Two final points raised by appellant are necessarily intertwined and will be so treated. They have to do with the District Court’s refusal to allow appellant to examine a witness under Rule 43(b), Federal Rules of Civil Procedure, 1 and the Court’s granting motion for directed verdict for Blue Plate at the close of the testimony on the single issue of agency. If the Court restricted the development of Rossano’s evidentiary showing by erroneously denying cross-examination or impeachment of a witness, it follows, of course, that error was compounded in that the Court did not have a proper record upon which a directed verdict could be founded.

We conclude that the treatment given Rule 43(b) by the District Court here was not erroneous. The plaintiff Rossano first sought to call Wayne Harris under this Rule on the explicit ground that he was a “managing agent” of Blue Plate as that designation appears in the second sentence of the Rule. There was no contention that the witness Was an officer or director of the defendant corporation. Upon objection by defendant, the Court properly ruled that the contention must be proved, and the relevant testimony was taken in the absence of the jury.

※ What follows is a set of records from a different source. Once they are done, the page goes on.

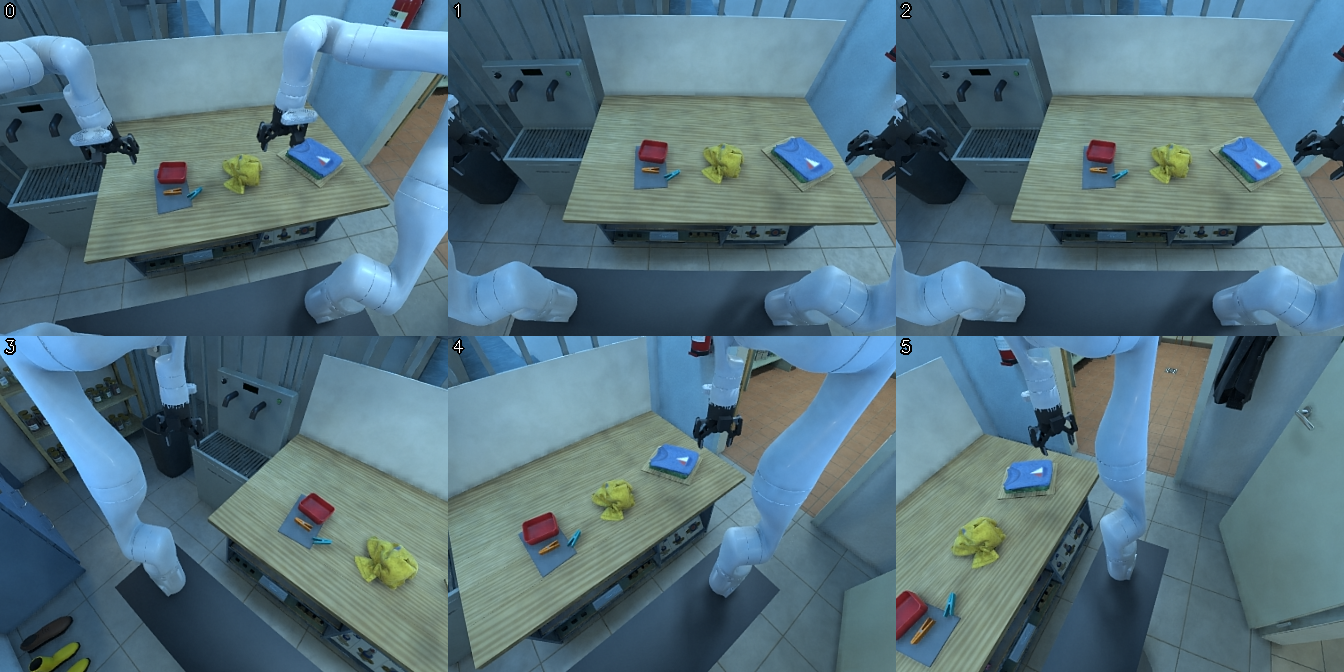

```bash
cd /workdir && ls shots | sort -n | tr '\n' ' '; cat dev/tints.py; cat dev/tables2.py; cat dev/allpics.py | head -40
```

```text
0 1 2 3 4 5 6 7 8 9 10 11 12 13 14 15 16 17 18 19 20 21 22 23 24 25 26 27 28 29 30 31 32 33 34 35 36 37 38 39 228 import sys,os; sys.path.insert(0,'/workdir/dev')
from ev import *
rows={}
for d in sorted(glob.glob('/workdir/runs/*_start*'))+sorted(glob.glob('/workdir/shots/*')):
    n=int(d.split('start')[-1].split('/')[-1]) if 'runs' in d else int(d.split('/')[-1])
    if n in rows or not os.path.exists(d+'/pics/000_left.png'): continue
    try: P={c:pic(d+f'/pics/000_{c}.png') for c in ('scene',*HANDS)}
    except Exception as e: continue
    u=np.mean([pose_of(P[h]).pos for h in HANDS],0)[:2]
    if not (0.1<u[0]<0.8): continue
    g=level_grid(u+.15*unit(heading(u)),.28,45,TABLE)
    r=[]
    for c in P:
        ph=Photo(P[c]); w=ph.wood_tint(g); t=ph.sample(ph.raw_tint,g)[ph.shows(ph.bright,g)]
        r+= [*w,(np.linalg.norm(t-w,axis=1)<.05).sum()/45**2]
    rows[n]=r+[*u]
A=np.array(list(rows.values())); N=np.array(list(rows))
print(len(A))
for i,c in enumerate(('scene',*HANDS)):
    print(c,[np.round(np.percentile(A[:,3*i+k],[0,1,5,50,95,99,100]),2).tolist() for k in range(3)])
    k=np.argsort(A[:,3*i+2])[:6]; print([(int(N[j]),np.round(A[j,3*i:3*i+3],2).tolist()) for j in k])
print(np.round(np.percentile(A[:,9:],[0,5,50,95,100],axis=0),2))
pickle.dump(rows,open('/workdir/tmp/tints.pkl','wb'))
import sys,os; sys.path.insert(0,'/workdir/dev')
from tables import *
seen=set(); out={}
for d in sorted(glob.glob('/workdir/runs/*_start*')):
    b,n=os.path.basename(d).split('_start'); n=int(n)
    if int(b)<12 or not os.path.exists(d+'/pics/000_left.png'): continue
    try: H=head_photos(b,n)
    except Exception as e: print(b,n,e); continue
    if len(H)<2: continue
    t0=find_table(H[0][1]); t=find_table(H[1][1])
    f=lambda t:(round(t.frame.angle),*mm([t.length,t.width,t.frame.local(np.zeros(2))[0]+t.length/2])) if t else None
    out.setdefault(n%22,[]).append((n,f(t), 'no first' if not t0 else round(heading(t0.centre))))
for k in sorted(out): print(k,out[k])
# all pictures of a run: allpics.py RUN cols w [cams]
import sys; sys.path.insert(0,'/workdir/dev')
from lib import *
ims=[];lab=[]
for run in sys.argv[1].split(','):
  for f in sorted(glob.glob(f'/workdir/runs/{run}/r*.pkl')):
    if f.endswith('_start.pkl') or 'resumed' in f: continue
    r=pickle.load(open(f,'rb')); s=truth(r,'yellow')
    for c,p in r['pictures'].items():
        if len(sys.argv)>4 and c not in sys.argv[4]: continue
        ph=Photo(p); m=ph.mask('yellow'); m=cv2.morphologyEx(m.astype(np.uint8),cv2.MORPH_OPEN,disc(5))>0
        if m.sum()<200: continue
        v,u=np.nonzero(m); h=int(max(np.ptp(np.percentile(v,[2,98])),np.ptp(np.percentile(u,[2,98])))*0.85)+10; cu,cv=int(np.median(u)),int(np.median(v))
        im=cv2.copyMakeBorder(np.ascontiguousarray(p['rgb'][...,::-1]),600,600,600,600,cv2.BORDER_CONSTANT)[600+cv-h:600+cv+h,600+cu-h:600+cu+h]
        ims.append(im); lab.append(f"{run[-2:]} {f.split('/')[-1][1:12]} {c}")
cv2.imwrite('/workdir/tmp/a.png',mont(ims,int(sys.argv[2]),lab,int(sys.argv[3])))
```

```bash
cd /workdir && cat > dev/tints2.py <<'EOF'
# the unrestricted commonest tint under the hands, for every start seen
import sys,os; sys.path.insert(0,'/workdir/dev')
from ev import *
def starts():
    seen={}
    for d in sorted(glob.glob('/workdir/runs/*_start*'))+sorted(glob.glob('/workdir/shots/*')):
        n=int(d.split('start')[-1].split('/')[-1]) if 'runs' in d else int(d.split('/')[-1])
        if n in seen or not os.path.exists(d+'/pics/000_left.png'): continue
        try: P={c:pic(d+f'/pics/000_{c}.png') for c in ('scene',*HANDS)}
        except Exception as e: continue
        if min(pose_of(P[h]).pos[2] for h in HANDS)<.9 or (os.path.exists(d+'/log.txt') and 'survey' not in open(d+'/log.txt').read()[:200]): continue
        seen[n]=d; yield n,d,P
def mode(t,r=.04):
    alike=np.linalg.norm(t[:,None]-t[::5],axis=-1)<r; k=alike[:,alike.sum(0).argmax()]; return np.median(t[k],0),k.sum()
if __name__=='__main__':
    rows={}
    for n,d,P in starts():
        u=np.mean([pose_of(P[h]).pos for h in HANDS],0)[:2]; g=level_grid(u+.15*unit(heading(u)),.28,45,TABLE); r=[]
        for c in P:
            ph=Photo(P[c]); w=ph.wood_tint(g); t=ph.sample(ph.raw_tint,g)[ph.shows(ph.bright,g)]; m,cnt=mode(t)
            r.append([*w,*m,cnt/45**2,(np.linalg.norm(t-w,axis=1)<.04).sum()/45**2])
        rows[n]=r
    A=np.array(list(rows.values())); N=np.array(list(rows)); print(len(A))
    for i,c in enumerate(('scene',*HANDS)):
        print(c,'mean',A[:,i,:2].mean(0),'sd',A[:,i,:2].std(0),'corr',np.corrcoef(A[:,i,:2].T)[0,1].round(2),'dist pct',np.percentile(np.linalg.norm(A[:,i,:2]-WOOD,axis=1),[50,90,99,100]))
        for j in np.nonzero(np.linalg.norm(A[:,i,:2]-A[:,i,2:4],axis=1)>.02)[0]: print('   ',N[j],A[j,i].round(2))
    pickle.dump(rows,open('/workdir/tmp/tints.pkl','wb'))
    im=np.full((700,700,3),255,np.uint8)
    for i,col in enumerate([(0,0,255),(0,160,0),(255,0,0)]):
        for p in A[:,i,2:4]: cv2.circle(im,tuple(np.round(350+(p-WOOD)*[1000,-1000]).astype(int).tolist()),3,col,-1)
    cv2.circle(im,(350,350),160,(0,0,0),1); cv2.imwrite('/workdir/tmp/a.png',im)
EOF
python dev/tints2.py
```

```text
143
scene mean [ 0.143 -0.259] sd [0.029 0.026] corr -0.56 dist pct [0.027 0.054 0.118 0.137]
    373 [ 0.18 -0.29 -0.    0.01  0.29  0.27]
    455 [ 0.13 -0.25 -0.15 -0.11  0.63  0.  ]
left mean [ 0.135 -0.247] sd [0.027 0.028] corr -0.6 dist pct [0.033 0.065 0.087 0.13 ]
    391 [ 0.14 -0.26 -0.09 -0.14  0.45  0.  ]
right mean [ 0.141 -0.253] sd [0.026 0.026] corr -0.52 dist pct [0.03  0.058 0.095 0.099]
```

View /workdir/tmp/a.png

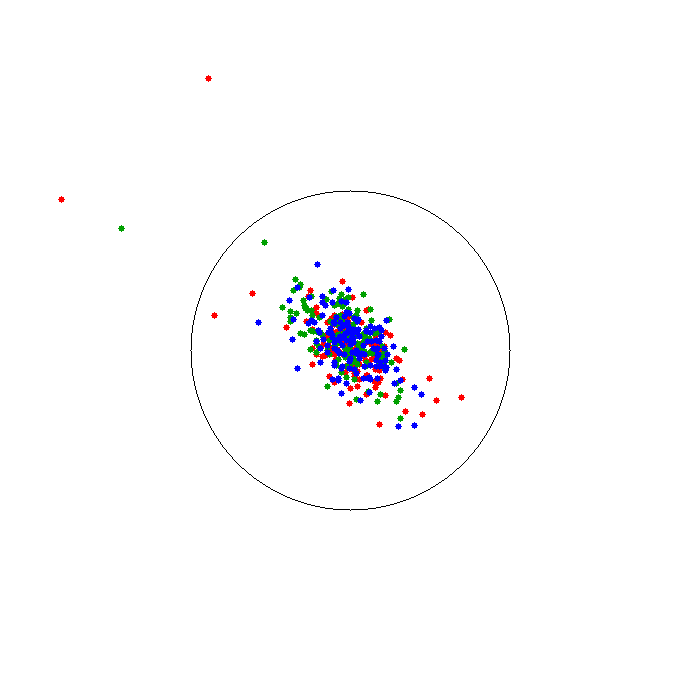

Harris was the driver and the owner of the automobile which allegedly injured Rossano on August 15, 1961. Prior td this time he was employed by Blue Plate Foods as a local warehouse manager,, charged with the duty of loading trucks, for deliveries, keeping certain records, and submitting them to the general office. He was paid a salary of $350.00 a month. His supervisory duties were con-' cerned with four to six delivery men at. the warehouse. He used his personal car in going to and from the warehouse and on occasions while enroute and upon the-request of his employer he stopped by the-Post Office or the bank to make routine mailings, pickups, or deposits. Blue, *178 Plate Foods closed its local warehouse and on September 8, 1961, Harris’ job with the company was abolished. He was not re-employed by Blue Plate Foods at any time prior to the date of the trial on March 13, 1962.